Caching the same Oracle table on two or more TimesTen databases

For each cache administration user, TimesTen creates a change log table and trigger (as part of what is created to manage caching) in the Oracle database for each cache table in the cache group. A trigger is fired for each committed insert, update, or delete operation on the cached Oracle Database table; the action is logged in the change log table.

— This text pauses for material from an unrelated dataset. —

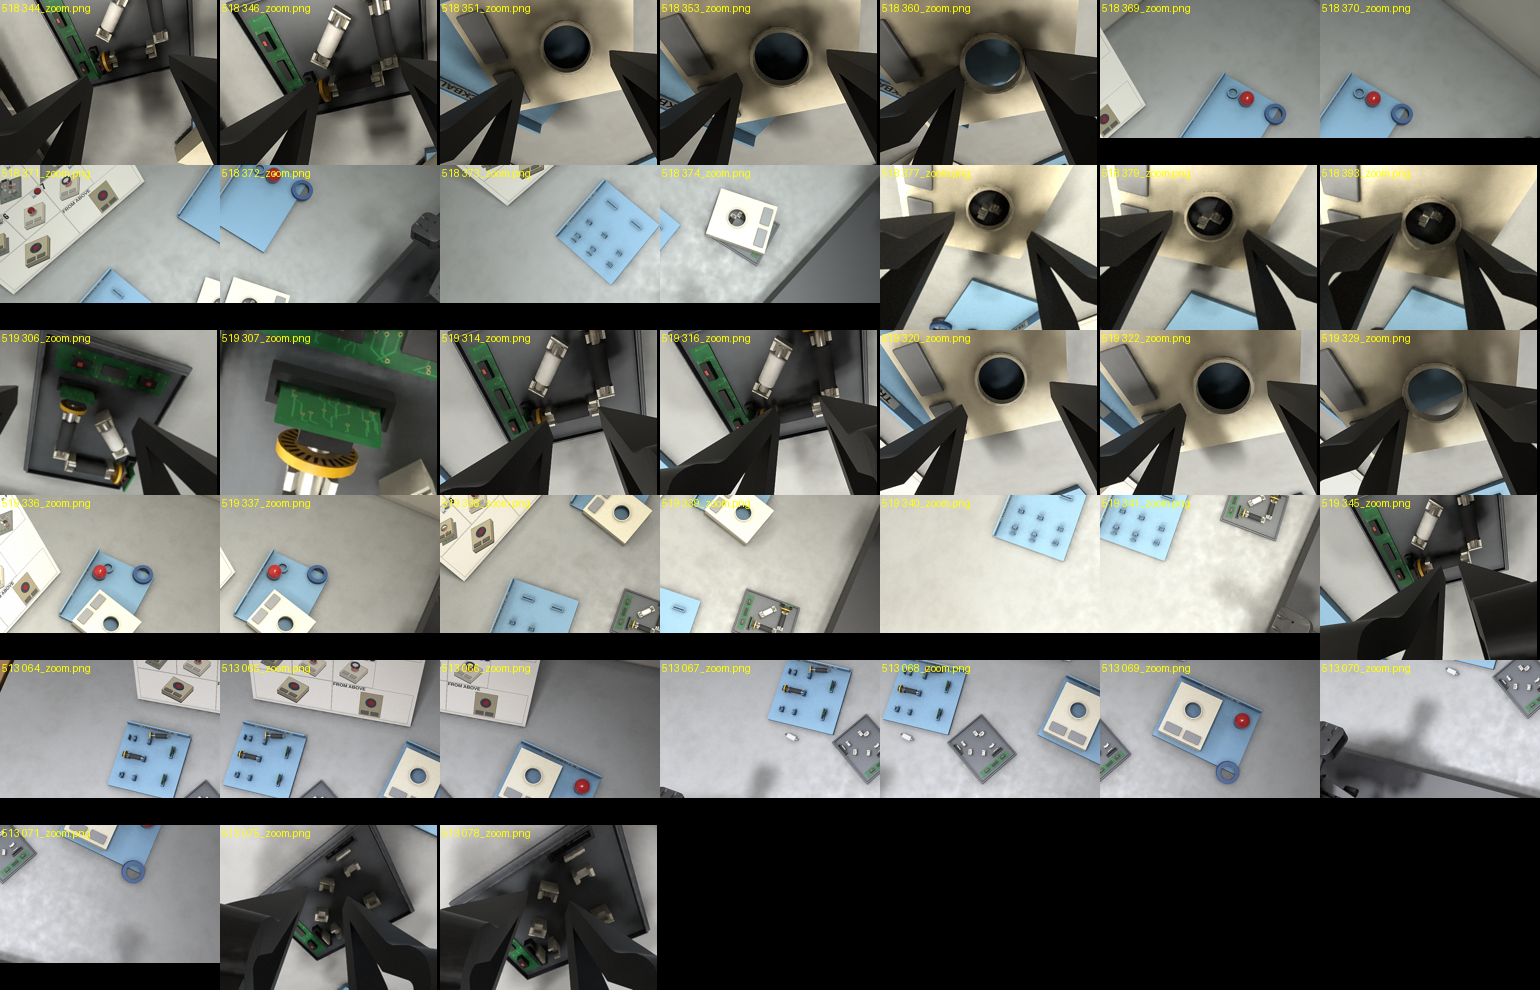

If you cache the same Oracle database table in a cache group on two different TimesTen databases, we recommend that you use the same cache administration user name on both TimesTen databases as the owner of the cache table on each TimesTen database. When you use the same cache administration user, only one trigger and change log table are created to manage the changes to the base table. Thus, it is efficient and does not slow down the application.

If you create separate cache administration users on each TimesTen database to own the cache group that caches the same Oracle table, then separate triggers and change log tables exist on the Oracle database for the same table: one for each cache administration user. For example, if you have two separate TimesTen databases, each with their own cache administration user, two triggers fire for each DML operation on the base table, each of which are stored in a separate change log table. Firing two triggers and managing the separate change log tables can slow down the application.

The only reason to create separate cache administration users is if one of the TimesTen databases that caches the same table has a slow autorefresh rate or a slow connection to the Oracle database. In this case, having a single cache administration user on both TimesTen databases slows down the application on the faster connection, as it waits for the updates to be propagated to the slower database.